The ACIST CVi Contrast Delivery System allows the operator to stand at a greater distance during imaging, facilitating use of the 2 mm lead equivalent PISAX protection shield while maintaining precise control over the flow and volume of contrast media.
Using ACIST CVi to Improve Radiation Protection
During image acquisition runs, the use of the ACIST CVi injector allows the operator to stand further away from the patient than would be possible with a conventional injection system, thus significantly improving radiation protection. Dr Bar’s group has studied the effect of using the ACIST CVi system on radiation exposure, comparing the radiation exposure of the left hand when using a hand manifold technique and the ACIST CVi contrast delivery technique. In this study, a reduction in radiation dose of 3.4-fold was seen in diagnostic angiography procedures and a 1.7-fold reduction occurred during percutaneous coronary intervention (PCI) procedures (publication in press).

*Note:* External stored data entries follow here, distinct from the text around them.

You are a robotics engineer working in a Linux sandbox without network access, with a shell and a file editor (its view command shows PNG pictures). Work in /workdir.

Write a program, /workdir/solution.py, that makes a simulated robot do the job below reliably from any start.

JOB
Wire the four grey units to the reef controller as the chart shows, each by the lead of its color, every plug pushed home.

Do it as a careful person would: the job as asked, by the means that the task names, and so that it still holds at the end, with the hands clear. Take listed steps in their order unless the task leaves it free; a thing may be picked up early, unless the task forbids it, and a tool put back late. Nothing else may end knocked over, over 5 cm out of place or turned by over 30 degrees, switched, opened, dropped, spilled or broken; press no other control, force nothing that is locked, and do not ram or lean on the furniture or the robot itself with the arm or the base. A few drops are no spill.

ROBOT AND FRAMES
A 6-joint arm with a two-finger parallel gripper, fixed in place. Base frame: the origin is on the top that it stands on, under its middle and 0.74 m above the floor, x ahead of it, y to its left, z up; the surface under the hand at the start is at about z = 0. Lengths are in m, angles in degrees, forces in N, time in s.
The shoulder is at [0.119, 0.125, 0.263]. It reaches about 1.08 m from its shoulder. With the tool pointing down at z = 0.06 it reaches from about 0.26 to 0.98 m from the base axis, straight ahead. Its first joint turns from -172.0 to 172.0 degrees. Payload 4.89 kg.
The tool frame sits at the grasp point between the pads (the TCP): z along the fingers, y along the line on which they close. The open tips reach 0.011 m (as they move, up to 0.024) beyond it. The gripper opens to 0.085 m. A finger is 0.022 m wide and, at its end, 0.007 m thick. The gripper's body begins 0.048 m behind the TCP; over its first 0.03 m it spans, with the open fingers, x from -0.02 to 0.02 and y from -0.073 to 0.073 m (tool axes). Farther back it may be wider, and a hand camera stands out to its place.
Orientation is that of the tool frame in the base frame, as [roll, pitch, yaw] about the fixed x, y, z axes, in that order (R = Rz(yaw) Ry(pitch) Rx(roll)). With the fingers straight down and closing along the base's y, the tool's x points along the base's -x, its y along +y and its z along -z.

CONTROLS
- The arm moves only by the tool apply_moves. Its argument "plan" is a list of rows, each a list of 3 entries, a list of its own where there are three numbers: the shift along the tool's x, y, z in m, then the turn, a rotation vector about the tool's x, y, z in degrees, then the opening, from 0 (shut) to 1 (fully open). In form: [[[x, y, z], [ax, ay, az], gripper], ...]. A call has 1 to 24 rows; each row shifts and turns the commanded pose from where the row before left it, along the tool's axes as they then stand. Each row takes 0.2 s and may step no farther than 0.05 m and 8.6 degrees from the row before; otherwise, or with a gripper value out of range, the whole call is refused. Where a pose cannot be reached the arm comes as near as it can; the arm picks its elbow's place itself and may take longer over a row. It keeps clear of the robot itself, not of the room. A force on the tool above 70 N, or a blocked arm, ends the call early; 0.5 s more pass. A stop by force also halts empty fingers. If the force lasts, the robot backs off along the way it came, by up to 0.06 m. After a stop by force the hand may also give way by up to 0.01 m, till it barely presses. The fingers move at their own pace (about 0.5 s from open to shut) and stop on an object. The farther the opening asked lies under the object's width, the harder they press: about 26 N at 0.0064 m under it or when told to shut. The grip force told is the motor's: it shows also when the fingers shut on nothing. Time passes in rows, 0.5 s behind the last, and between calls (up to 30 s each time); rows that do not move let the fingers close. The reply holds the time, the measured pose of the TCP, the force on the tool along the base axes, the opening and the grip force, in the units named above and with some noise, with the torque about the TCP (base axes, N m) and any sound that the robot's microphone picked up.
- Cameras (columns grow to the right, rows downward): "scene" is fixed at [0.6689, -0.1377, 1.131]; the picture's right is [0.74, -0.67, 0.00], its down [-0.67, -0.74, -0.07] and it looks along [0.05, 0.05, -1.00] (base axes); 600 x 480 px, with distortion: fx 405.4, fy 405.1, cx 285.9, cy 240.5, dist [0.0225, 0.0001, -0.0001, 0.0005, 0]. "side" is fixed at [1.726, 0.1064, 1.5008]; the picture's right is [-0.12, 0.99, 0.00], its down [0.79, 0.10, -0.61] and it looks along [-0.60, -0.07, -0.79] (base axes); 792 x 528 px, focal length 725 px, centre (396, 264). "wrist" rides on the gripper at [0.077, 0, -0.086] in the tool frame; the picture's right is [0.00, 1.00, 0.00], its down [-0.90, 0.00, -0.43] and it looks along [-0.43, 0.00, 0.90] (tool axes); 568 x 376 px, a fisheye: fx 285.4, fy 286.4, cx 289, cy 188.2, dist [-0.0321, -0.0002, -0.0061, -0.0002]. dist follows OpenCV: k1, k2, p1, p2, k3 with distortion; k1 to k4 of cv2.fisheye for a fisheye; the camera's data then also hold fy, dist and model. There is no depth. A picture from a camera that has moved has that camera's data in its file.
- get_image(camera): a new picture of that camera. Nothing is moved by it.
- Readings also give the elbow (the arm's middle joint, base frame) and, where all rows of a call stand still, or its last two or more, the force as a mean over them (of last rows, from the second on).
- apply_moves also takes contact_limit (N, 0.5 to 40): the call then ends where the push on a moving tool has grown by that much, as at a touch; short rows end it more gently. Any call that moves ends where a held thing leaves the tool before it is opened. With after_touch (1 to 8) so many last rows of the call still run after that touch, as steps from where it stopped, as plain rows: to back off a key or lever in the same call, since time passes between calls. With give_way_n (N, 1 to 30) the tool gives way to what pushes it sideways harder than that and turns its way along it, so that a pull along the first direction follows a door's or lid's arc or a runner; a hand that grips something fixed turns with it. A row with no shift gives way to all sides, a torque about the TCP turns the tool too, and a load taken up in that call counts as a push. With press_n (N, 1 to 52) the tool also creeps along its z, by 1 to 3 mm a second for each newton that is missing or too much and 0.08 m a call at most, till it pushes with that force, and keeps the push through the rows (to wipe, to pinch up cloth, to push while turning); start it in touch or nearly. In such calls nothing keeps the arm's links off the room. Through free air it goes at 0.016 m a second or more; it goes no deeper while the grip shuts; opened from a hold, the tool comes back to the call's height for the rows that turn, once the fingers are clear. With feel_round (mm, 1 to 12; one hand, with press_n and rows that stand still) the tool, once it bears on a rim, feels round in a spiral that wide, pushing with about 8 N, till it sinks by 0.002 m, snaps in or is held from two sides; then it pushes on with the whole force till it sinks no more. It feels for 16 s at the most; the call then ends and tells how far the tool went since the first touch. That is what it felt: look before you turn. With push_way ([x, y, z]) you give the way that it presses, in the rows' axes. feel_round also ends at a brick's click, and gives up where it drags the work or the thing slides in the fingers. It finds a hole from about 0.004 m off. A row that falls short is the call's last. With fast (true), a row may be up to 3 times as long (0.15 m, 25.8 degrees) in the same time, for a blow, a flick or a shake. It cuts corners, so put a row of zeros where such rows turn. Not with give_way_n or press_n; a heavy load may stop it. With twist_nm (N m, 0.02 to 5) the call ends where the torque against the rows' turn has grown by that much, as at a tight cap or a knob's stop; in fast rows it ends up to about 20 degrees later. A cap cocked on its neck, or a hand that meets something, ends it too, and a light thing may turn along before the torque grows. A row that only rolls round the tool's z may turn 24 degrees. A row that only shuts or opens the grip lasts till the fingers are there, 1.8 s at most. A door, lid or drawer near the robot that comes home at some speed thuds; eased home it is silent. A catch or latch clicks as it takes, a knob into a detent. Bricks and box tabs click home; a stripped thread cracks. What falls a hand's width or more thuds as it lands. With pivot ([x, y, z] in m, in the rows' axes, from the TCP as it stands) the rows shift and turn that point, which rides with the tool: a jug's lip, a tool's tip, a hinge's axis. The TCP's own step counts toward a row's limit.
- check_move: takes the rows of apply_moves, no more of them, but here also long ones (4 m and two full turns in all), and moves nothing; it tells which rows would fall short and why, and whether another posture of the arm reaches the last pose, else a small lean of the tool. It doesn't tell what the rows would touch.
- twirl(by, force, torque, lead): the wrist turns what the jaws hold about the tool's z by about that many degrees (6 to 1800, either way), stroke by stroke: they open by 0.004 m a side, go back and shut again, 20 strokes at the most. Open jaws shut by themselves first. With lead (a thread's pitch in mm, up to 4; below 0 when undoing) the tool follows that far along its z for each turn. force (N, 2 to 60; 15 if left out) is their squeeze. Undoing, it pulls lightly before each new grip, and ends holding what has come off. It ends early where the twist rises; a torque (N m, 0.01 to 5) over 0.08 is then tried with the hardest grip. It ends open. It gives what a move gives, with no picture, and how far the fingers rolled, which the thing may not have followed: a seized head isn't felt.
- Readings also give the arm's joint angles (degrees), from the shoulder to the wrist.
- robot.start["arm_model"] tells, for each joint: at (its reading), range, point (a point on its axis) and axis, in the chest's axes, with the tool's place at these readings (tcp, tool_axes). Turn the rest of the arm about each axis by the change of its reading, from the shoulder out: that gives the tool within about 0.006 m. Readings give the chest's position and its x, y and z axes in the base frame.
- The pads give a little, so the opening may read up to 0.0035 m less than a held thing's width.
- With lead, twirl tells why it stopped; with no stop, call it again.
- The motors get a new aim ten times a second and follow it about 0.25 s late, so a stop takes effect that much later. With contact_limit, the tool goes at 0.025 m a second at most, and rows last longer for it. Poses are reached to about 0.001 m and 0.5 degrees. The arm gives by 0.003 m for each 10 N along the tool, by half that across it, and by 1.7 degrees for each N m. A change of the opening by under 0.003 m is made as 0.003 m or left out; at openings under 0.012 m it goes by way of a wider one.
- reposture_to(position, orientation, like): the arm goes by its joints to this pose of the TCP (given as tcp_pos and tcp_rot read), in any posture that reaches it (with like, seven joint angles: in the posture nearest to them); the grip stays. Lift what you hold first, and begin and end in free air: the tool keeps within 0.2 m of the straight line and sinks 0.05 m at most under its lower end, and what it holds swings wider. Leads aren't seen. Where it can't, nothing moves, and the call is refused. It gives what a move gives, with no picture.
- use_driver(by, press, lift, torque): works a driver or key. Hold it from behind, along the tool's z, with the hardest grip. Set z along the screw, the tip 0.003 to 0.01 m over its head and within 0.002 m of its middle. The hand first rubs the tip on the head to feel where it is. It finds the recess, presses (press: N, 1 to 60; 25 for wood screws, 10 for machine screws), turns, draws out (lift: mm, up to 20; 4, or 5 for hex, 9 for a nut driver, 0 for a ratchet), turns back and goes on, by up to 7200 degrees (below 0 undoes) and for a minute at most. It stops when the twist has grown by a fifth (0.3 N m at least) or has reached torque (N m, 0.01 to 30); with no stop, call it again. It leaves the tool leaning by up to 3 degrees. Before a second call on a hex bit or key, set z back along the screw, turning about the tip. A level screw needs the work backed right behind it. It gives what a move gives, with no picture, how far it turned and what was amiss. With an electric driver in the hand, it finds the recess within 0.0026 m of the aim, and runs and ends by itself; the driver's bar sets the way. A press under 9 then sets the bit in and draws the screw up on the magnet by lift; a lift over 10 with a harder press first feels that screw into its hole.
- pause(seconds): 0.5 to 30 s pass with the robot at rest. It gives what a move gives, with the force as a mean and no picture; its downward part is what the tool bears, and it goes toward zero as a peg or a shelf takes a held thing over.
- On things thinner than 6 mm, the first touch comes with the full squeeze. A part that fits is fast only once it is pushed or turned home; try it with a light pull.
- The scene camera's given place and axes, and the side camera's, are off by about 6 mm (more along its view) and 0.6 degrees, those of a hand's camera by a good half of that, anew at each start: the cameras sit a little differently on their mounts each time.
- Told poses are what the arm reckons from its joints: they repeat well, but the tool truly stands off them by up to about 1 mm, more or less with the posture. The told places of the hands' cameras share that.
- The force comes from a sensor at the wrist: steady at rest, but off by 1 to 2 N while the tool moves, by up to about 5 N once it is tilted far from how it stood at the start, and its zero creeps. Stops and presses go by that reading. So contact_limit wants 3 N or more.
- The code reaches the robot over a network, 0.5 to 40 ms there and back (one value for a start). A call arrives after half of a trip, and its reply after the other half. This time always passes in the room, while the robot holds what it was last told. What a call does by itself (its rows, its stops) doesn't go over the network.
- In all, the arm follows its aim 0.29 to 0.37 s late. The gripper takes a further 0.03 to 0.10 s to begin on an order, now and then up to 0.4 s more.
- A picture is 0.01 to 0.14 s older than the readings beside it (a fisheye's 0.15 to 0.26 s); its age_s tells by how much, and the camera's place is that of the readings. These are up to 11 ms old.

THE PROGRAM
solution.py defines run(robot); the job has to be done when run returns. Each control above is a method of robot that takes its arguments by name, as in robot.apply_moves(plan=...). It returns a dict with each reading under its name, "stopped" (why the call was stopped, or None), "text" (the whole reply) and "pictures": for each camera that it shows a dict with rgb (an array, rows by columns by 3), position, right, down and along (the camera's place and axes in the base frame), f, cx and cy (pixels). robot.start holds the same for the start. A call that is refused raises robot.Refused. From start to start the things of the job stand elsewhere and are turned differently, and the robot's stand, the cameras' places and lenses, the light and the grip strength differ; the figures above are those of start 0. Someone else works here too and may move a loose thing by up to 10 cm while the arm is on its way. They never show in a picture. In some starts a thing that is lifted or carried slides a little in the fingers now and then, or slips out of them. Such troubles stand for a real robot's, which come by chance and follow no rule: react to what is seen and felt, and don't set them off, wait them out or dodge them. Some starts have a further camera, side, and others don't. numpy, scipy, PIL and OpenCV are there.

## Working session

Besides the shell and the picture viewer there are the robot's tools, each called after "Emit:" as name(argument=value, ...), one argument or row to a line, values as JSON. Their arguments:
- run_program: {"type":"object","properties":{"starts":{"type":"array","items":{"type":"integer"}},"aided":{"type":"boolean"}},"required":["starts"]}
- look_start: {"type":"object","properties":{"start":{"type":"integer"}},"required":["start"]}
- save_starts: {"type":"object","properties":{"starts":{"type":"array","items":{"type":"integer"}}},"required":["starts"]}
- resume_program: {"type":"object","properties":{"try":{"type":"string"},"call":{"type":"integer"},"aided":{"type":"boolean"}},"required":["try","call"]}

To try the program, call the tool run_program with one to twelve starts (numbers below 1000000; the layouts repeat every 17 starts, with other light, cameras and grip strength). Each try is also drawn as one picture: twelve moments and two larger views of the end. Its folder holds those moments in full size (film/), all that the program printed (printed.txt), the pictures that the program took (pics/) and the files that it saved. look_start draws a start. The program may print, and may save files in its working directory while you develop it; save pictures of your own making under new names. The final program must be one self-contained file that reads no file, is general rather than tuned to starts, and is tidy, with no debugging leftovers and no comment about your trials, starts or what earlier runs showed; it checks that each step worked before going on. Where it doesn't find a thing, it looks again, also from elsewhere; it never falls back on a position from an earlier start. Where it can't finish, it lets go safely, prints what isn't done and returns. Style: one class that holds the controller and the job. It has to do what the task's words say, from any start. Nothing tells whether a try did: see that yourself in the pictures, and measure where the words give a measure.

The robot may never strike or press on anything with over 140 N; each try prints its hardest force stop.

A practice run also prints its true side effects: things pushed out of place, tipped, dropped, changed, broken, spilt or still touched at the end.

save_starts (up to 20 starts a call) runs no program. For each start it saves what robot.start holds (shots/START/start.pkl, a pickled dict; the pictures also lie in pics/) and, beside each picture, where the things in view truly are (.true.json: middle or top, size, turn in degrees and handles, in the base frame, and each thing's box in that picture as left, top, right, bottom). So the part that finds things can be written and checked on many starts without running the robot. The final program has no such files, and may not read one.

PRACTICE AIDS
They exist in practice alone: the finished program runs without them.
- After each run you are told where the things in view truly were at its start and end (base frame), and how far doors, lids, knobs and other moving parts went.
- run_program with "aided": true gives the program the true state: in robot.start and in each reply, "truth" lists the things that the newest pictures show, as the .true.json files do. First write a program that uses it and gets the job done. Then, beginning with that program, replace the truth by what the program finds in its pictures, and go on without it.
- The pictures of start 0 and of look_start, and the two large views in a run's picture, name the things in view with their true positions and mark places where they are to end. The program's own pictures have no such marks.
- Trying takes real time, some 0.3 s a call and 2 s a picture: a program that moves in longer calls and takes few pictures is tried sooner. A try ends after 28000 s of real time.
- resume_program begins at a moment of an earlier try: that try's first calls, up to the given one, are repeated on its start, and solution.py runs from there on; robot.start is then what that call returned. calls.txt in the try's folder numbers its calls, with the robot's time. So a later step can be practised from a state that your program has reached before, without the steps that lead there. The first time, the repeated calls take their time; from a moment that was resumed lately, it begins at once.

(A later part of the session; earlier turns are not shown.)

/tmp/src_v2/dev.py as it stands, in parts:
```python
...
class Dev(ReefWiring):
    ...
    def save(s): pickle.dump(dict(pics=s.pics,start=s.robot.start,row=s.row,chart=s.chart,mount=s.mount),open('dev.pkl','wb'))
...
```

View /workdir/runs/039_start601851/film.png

Additionally, the ACIST CVi system facilitates the adoption of 3D rotational angiography, allowing for a safer distance and a consistent flow of contrast during the angiography runs. The adoption of this technique allows for a reduction in contrast and radiation dose.15
Combination Approaches
Use of the PISAX radiation shield with the ACIST CVi system is a modern and efficient way of working that can lead to a significant reduction in whole-body radiation exposure. In order to take full advantage of the benefits of the PISAX radiation protection shield, it is required that the operator stand behind the shield during the cine runs, while simultaneously delivering contrast. The ACIST CVi system provides the physician with the option to stand safely behind the shield when contrast is delivered and the angiogram is recorded.
A study was conducted to compare the annual dosimetry results measured outside the lead apron of two interventional cardiologists working with the ACIST CVi system with or without the PISAX radiation shield. Both cardiologists performed more than 500 procedures per year and individual dosimetry results were weighted by their relative activity.
These results show a dramatic reduction of dose to unprotected body parts of staff (arm, head and legs) when the specific mobile 2 mm lead shield PISAX is used together with the ACIST CVi system (see Figure 3).
Conclusions
Interventionists are encouraged to remain vigilant regarding the particularly high level of radiation in the cath lab setting. Preventative measures should be implemented to limit staff exposure, including minimising fluoroscopy and cine time, increasing the distance from the radiation source during imaging, and employing appropriate physical shielding.
The ACIST CVi system can help to reduce radiation dose both to staff and to patients by reducing procedure times, and enables the interventionist to increase their distance from the radiation source (the body of the patient) during image acquisition while maintaining precise control of contrast injection.
A profound reduction in radiation exposure of 96 % was observed when the ACIST CVi system was used in conjunction with the 2 mm lead equivalent PISAX radiation protection shield, which allows the operators to shield themselves during angiography while controlling contrast delivery. This modern combination of devices contributes to making the cath lab safer both for staff and for patients.